The contrast between customers’ initial top-of-mind responses and their further elaborations can be illuminating. The chart in Figure 1 presents findings from the handwashing study mentioned earlier. The gray bars in the bottom half of the chart reflect the initial words that men used to describe their top-of-mind feelings, which you can see are primarily positive (as shown in the lower-left quadrant). But when asked to elaborate with other associated words (as shown in the top half of the chart), men began to use more words linked to unpleasant feelings (as shown in the gold bars in the upper-right quadrant). 

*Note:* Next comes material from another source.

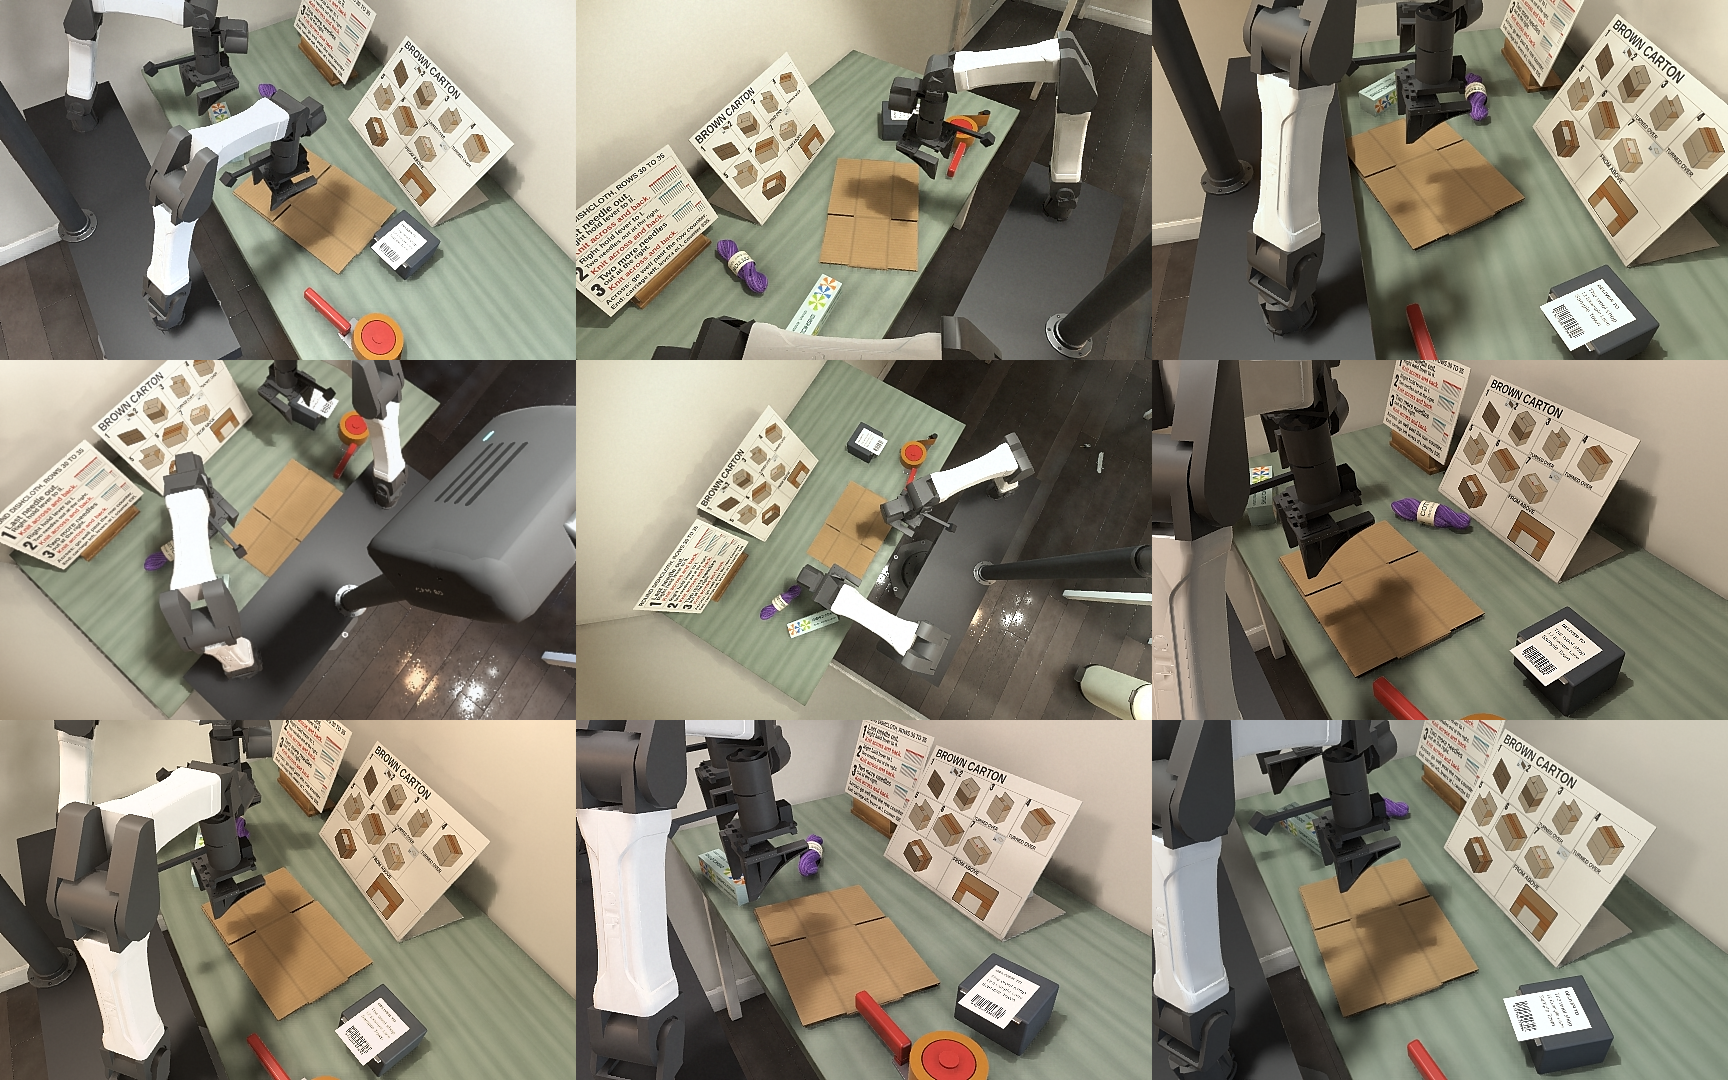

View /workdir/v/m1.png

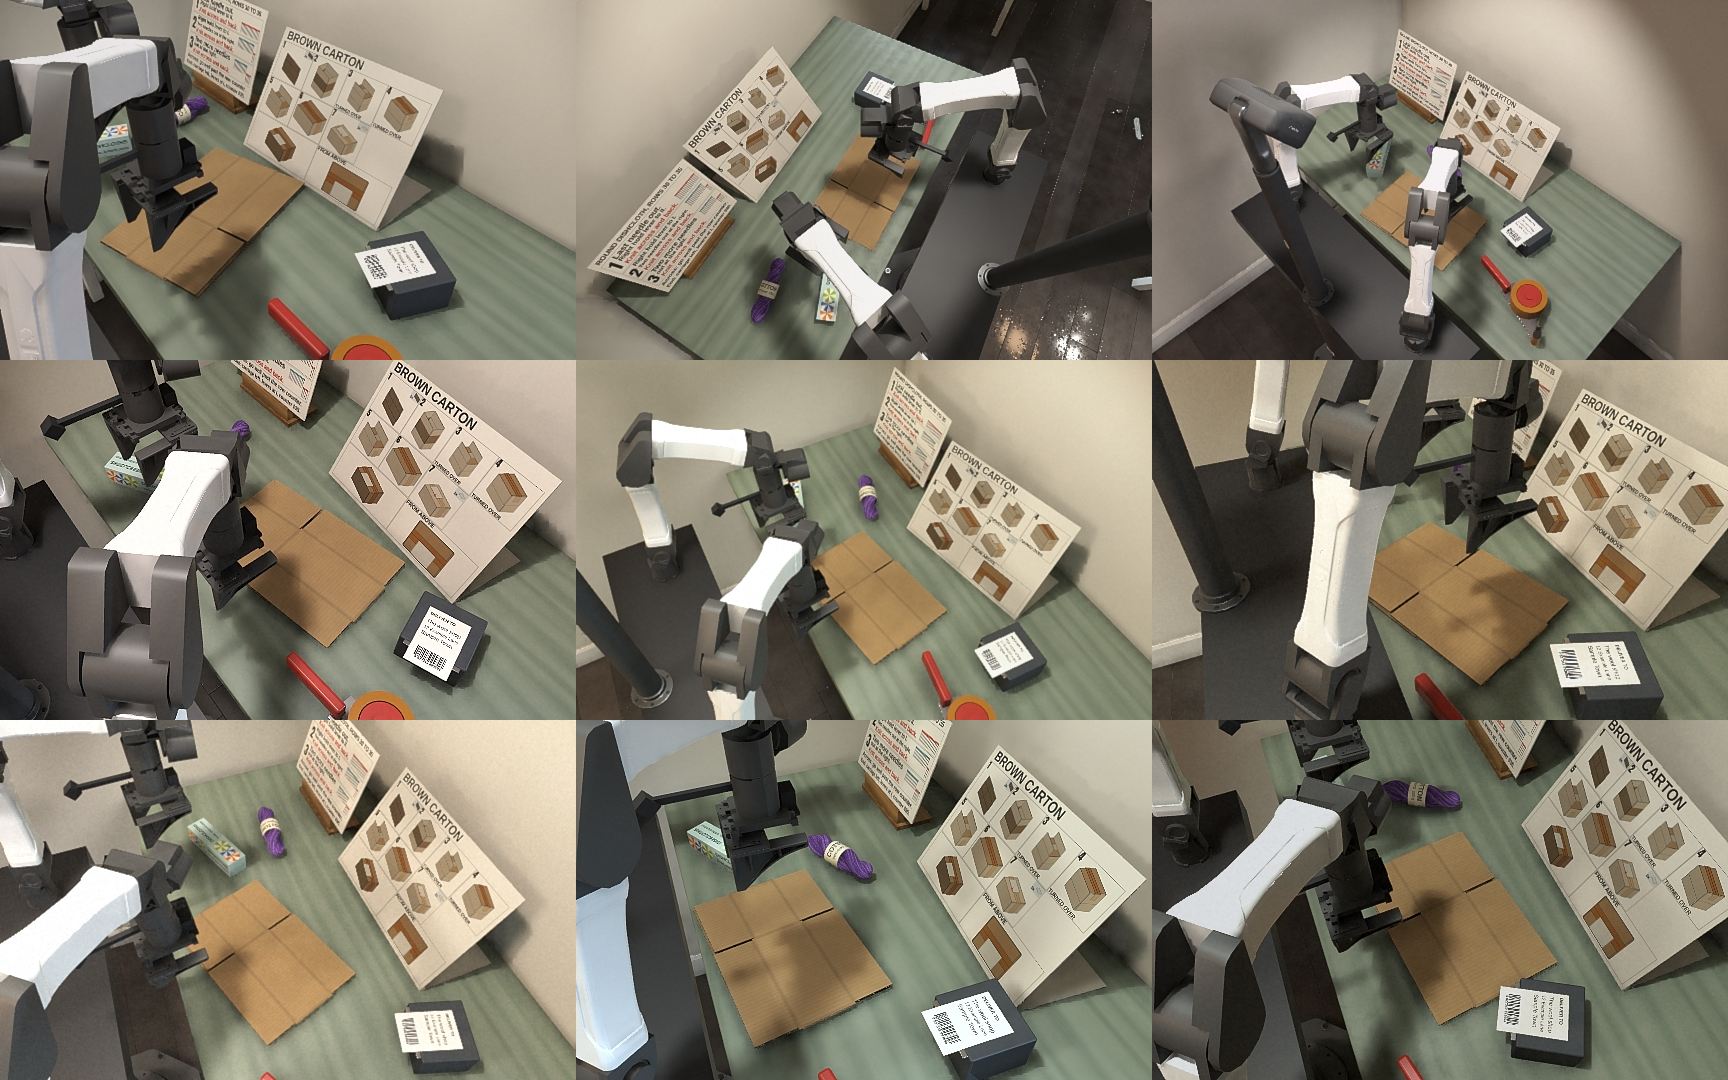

These findings presented an important segmentation opportunity for the hand-soap producer: Its appeals to women could focus on fragrance and skincare benefits, while it could offer men time-saving solutions such as touch-free soap dispensers.

An opportunity

As we’ve discussed, the data shows that customers tend to rely more on their hearts than their heads when it comes to making purchase decisions. Rather than this illogical behavior being a problem, it can be an opportunity for marketers to tweak their strategies and better reach their customers. Here are a few of the areas where language-based emotion research can lead to important insights for your marketing strategy: 

  • Brand positioning. What emotions do customers associate with your brand and your competitors’ brands? Does your brand trigger emotions linked to the attributes that are most important for brand leadership?
  • Brand image. Does the brand image you’re developing align with a desirable emotional image for the brand? Your brand could be the market leader but if customers harbor negative emotions toward the brand, your market position could be vulnerable.
  • Brand messaging. Finding the language that will hit the right emotional triggers can be key to the success of your advertising and promotional campaigns. 
  • Customer experience. Emotion research can give you rich insights about the customer’s journey, such as where your customers are developing – or losing – essential emotional connections with your brand, product or organization.

Ongoing monitoring

Customers’ emotions are a moving target, rippling in response to individual circumstances and market forces, which is why ongoing monitoring of emotions is a critical part of emotion research. After you’ve performed an initial assessment of customers’ feelings and responded to the implications of those findings, you should develop a plan for monitoring customers’ emotions in response to changes in your strategy (and to your competitors’ actions). With the new language-based emotion research techniques and tools, marketers can move one step closer to reading the minds and hearts of customers.